Acclaimed scripter Dudley Nichols needed a John Ford, Howard Hawks, Anthony Mann or Leo McCarey to tame his delusions of importance. Writing, directing & producing for himself, he made stiff, noble, deep-think projects that wrought melodramatic quicksand hunting up gravitas. (His next, and last film as director was a slice-and-dice abridgement of Eugene O’Neill’s MOURNING BECOMES ELECTRA/’47.) A shame, since this hagiographic bio-pic has a good, if familiar, story to tell. Sister Kenny was a nurse in the Australian countryside, forced to confront a polio outbreak with little more than her own instincts & commonsense nursing. (A vaccine was still a decade away even when the film was released.) Yet, she had uncanny success using a rigorous treat-the-symptoms regime of physical therapy. The film charts over thirty years of struggle, personal sacrifice, official rejection & ineffective aging makeup on Rosalind Russell, too stiff & noble by half.
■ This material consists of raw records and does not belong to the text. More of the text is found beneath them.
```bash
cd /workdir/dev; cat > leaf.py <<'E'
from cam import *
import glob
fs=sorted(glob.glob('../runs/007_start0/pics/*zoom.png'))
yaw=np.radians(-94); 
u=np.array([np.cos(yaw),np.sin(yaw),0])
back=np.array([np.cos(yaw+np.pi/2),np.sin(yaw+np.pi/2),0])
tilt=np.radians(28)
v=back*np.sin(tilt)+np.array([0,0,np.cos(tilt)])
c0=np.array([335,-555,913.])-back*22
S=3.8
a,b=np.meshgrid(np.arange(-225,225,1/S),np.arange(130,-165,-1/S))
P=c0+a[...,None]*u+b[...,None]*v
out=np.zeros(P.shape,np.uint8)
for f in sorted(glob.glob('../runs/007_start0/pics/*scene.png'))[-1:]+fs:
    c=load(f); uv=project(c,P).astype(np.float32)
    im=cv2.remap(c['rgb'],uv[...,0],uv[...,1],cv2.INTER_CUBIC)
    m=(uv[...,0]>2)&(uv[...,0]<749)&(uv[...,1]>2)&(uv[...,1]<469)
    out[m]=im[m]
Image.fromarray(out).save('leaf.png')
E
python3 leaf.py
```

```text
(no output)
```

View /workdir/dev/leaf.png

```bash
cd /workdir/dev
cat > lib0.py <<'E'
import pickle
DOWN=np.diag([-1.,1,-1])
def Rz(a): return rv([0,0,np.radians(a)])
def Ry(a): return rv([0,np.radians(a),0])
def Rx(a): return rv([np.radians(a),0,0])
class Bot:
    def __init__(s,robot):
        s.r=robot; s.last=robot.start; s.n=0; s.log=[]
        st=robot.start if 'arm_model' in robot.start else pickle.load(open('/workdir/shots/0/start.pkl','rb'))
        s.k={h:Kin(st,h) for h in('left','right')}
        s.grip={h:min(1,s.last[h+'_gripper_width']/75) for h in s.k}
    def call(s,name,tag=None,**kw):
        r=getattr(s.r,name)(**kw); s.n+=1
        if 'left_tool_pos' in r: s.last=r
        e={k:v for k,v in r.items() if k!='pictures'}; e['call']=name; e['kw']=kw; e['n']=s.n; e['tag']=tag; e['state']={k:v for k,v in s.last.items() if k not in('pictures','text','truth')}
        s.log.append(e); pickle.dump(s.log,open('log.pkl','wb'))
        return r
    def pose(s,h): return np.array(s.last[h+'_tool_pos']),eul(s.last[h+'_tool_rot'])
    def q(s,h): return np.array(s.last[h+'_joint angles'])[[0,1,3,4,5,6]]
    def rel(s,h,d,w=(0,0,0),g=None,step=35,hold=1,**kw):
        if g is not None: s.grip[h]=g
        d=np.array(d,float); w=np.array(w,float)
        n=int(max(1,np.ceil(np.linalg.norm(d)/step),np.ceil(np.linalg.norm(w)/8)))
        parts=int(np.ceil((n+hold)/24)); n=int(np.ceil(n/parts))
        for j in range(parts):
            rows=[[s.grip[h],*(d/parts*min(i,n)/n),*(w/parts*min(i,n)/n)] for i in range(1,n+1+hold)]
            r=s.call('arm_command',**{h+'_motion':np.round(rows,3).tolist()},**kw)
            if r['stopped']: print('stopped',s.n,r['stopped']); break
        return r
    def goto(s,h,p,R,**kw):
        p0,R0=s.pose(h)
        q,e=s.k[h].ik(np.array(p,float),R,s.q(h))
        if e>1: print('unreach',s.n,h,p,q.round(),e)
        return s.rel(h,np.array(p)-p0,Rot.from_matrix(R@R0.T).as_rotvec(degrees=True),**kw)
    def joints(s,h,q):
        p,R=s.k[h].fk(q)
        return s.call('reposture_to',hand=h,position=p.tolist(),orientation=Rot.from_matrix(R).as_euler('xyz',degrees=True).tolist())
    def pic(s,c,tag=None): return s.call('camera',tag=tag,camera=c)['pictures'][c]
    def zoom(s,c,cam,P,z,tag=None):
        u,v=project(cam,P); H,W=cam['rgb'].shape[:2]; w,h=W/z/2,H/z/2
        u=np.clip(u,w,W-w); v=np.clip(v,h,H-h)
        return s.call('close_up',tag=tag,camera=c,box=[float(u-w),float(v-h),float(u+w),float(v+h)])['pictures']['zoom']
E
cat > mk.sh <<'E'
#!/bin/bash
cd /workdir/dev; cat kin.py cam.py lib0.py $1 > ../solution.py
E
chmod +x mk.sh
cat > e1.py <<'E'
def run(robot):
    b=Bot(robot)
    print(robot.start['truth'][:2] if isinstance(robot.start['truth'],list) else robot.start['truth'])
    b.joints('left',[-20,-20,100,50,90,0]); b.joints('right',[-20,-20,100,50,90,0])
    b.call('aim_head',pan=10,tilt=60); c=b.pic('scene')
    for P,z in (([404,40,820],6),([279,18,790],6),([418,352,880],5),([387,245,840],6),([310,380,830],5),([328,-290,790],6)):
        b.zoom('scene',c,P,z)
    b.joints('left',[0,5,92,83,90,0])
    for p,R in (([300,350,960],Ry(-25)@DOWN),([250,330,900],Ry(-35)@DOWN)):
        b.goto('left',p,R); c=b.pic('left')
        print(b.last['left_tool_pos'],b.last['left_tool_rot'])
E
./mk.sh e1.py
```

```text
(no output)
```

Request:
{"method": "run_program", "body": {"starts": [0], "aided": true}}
Same goes for the film, with its flat staging & visually dead camera set-ups. (A farewell scene for longtime fiancé Dean Jagger is like taking a college course in bad mise-en-scène.) Occasionally, Nichols attempts to lighten the load with a dance or a bit of comic misdirection, but it never feels organic. Come to think of it, neither does most of the serious stuff.

WATCH THIS, NOT THAT: On paper it shouldn’t be any better, but MADAME CURIE/’43, with Greer Garson & Walter Pidgeon under Mervyn LeRoy off a Paul Osborn script (the likely redeeming element) actually comes off.